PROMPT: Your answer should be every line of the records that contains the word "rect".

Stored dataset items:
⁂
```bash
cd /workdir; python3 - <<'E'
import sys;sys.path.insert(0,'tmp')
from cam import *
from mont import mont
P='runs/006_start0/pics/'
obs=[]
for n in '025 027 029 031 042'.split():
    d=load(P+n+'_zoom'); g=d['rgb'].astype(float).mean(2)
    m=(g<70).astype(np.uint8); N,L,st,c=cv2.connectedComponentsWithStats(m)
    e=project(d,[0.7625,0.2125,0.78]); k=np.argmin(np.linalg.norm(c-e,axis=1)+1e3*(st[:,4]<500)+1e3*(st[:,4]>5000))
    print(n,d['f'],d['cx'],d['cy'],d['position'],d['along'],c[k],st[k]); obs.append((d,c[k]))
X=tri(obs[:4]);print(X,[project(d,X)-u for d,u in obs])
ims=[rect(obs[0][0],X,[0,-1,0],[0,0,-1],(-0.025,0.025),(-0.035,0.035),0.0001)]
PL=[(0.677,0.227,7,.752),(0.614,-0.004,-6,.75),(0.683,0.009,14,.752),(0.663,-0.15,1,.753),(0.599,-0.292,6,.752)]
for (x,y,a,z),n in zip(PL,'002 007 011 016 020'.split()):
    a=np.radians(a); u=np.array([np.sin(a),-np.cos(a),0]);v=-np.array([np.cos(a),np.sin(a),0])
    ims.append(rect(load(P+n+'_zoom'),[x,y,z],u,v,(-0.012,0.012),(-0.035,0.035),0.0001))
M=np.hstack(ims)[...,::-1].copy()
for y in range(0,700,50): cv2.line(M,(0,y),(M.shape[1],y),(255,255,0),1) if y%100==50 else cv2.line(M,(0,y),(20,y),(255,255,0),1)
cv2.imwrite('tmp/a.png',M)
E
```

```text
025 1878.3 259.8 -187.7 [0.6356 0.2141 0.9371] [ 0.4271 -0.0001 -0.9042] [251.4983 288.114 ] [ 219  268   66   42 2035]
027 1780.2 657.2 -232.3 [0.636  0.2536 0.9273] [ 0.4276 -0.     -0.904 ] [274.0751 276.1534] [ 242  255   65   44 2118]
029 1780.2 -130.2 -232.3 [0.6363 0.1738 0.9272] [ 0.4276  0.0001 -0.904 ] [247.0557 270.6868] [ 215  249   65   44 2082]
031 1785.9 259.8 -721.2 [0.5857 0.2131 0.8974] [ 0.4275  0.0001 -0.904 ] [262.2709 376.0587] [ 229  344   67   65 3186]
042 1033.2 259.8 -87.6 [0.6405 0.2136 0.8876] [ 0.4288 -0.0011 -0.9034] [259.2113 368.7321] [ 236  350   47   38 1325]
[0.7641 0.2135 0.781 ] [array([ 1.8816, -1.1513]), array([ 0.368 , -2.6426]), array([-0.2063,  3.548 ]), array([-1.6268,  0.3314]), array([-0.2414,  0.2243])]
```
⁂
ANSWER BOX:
ims=[rect(obs[0][0],X,[0,-1,0],[0,0,-1],(-0.025,0.025),(-0.035,0.035),0.0001)]
    ims.append(rect(load(P+n+'_zoom'),[x,y,z],u,v,(-0.012,0.012),(-0.035,0.035),0.0001))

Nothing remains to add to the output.